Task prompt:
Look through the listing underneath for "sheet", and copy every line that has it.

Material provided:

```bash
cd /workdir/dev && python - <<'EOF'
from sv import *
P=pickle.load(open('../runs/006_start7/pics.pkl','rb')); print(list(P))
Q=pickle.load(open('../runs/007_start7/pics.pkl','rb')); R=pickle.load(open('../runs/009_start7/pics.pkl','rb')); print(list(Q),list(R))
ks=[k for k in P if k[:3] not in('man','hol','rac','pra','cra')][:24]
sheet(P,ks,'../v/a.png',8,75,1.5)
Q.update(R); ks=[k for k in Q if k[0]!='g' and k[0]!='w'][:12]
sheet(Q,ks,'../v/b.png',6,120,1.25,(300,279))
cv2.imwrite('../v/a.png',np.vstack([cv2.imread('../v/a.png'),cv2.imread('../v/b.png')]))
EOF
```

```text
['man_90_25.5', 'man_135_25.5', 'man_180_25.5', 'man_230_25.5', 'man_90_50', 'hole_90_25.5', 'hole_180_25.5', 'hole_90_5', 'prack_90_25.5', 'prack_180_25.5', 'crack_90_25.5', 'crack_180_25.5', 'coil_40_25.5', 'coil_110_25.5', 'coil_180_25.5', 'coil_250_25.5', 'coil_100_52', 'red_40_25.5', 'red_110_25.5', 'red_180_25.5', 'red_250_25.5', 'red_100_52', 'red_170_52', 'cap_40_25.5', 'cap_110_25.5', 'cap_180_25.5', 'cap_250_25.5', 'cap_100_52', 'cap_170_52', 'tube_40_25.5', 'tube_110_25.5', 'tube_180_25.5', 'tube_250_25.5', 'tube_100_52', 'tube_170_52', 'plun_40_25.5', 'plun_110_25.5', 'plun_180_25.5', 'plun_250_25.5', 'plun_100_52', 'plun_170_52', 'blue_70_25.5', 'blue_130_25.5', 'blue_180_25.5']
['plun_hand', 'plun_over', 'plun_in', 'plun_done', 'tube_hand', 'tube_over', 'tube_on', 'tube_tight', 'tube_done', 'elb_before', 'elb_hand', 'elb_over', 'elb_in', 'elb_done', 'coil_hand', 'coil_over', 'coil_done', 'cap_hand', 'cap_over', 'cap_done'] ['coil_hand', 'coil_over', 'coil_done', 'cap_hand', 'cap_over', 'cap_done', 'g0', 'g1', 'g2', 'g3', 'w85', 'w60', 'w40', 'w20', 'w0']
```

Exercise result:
sheet(P,ks,'../v/a.png',8,75,1.5)
sheet(Q,ks,'../v/b.png',6,120,1.25,(300,279))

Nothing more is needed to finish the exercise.